Since the 1970s, global oil has been priced and traded overwhelmingly in U.S. dollars. This “petrodollar” system creates constant global demand for dollars, allows the United States to run deficits other nations cannot, and gives Washington leverage over global finance. Any major oil-producing nation that threatens to break from dollar-denominated trade — Iraq, Iran, Libya, and at times Venezuela — finds itself under intense pressure. Venezuela’s flirtations with non-dollar oil sales, its partnerships with China and Russia, and its attempts to build alternative financial channels have made it more than a regional issue. It is a potential fault line in the global monetary order.

And while Washington debates whether to dust off the old playbook, China has been writing a new one. Over the past two decades, Beijing has become South America’s largest trading partner, its most patient lender, and its most ambitious builder. Where the United States once sent Marines, China sends engineers. Where Washington toppled governments to protect corporate holdings, Beijing builds ports, railways, and 5G networks. It offers capital without lectures, contracts without coups, and long-term dependencies without the ideological theatrics that defined U.S. policy for a century. The result is a quiet but profound shift: China is embedding itself in the economic bloodstream of the hemisphere, one infrastructure project at a time.
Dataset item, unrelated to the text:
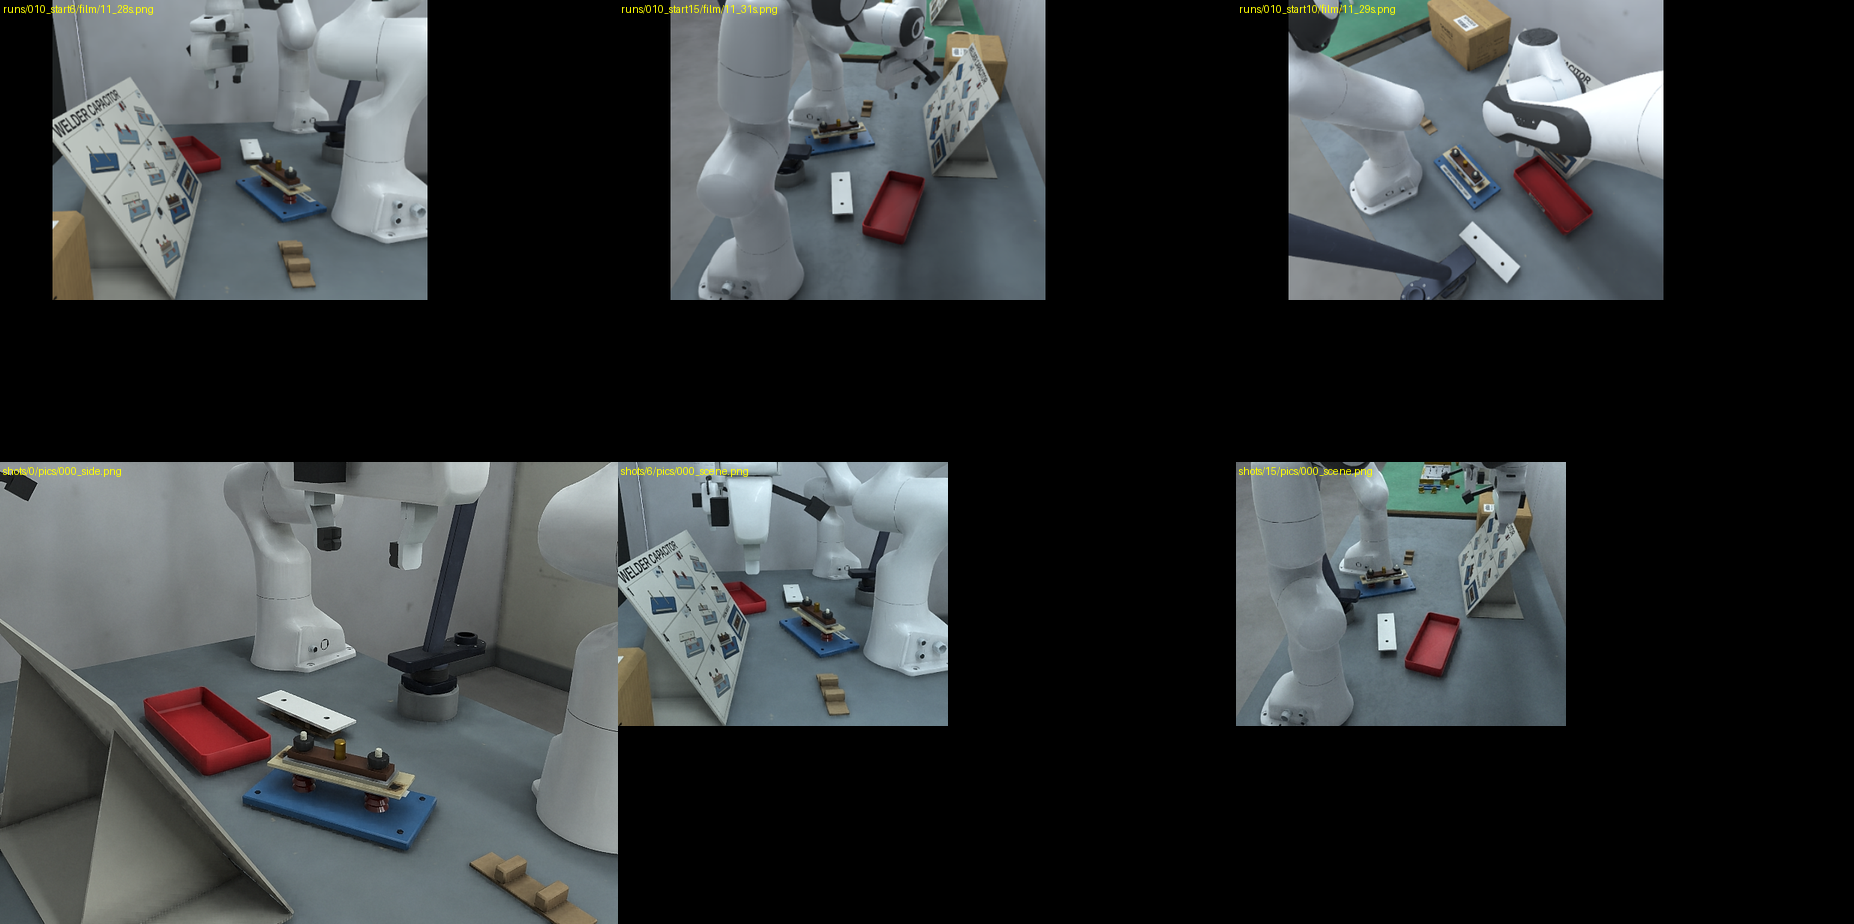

The irony is difficult to ignore. The United States spent a century shaping Latin America through interventions justified by anti-communism, corporate protection, and later the petrodollar. Yet today, the country that benefits most from that legacy is not the United States — it’s China. While Washington considers whether to repeat the Dulles-era reflex in Venezuela, Beijing is executing a 21st-century strategy that is less dramatic, more effective, and far harder to counter. China doesn’t need to topple governments. It just needs to out-invest the United States. And it already has.

The trap, then, is not Venezuela itself. The trap is the belief that the old tools — pressure, covert action, economic warfare — will finally yield the result they never have. It is the belief that history can be outrun, that the hemisphere will forget what it remembers so clearly, that the world has not changed even as the balance of influence has shifted beneath our feet.

Latin America knows better. The question is whether Washington does.